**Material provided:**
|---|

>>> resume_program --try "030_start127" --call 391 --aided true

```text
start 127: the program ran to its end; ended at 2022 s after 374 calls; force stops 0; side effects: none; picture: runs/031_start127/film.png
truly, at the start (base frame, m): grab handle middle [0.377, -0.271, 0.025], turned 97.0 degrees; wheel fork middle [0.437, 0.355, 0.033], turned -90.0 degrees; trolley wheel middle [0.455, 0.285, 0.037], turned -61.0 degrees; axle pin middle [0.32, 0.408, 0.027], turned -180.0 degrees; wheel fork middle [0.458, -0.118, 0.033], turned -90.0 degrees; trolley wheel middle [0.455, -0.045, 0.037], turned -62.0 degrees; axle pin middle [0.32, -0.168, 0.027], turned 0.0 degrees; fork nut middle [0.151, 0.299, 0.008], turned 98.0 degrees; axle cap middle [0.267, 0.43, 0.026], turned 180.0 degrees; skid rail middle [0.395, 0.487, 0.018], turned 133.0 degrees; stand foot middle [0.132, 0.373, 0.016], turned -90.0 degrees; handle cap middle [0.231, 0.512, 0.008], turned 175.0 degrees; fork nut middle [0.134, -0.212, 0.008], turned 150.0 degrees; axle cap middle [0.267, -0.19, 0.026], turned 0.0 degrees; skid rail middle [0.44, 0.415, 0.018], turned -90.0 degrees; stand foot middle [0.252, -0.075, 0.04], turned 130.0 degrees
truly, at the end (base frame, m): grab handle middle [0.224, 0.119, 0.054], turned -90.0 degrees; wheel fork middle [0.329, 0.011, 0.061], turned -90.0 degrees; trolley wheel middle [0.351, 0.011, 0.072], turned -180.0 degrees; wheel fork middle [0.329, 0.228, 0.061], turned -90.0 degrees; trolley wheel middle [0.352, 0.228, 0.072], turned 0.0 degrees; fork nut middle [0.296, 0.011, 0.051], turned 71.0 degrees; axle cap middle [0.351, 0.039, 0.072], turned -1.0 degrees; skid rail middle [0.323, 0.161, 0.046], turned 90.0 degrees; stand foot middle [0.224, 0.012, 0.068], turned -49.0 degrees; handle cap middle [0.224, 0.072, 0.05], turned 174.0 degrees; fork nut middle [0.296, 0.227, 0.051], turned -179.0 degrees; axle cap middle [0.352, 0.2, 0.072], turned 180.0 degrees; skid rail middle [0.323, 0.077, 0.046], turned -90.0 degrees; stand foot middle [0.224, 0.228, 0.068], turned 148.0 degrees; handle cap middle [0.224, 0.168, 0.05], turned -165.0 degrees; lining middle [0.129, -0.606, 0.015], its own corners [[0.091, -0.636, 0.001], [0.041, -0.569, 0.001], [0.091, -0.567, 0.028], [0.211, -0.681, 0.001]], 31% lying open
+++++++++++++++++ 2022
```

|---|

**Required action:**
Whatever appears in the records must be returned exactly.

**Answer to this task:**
>>> resume_program --try "030_start127" --call 391 --aided true

```text
start 127: the program ran to its end; ended at 2022 s after 374 calls; force stops 0; side effects: none; picture: runs/031_start127/film.png
truly, at the start (base frame, m): grab handle middle [0.377, -0.271, 0.025], turned 97.0 degrees; wheel fork middle [0.437, 0.355, 0.033], turned -90.0 degrees; trolley wheel middle [0.455, 0.285, 0.037], turned -61.0 degrees; axle pin middle [0.32, 0.408, 0.027], turned -180.0 degrees; wheel fork middle [0.458, -0.118, 0.033], turned -90.0 degrees; trolley wheel middle [0.455, -0.045, 0.037], turned -62.0 degrees; axle pin middle [0.32, -0.168, 0.027], turned 0.0 degrees; fork nut middle [0.151, 0.299, 0.008], turned 98.0 degrees; axle cap middle [0.267, 0.43, 0.026], turned 180.0 degrees; skid rail middle [0.395, 0.487, 0.018], turned 133.0 degrees; stand foot middle [0.132, 0.373, 0.016], turned -90.0 degrees; handle cap middle [0.231, 0.512, 0.008], turned 175.0 degrees; fork nut middle [0.134, -0.212, 0.008], turned 150.0 degrees; axle cap middle [0.267, -0.19, 0.026], turned 0.0 degrees; skid rail middle [0.44, 0.415, 0.018], turned -90.0 degrees; stand foot middle [0.252, -0.075, 0.04], turned 130.0 degrees
truly, at the end (base frame, m): grab handle middle [0.224, 0.119, 0.054], turned -90.0 degrees; wheel fork middle [0.329, 0.011, 0.061], turned -90.0 degrees; trolley wheel middle [0.351, 0.011, 0.072], turned -180.0 degrees; wheel fork middle [0.329, 0.228, 0.061], turned -90.0 degrees; trolley wheel middle [0.352, 0.228, 0.072], turned 0.0 degrees; fork nut middle [0.296, 0.011, 0.051], turned 71.0 degrees; axle cap middle [0.351, 0.039, 0.072], turned -1.0 degrees; skid rail middle [0.323, 0.161, 0.046], turned 90.0 degrees; stand foot middle [0.224, 0.012, 0.068], turned -49.0 degrees; handle cap middle [0.224, 0.072, 0.05], turned 174.0 degrees; fork nut middle [0.296, 0.227, 0.051], turned -179.0 degrees; axle cap middle [0.352, 0.2, 0.072], turned 180.0 degrees; skid rail middle [0.323, 0.077, 0.046], turned -90.0 degrees; stand foot middle [0.224, 0.228, 0.068], turned 148.0 degrees; handle cap middle [0.224, 0.168, 0.05], turned -165.0 degrees; lining middle [0.129, -0.606, 0.015], its own corners [[0.091, -0.636, 0.001], [0.041, -0.569, 0.001], [0.091, -0.567, 0.028], [0.211, -0.681, 0.001]], 31% lying open
+++++++++++++++++ 2022
```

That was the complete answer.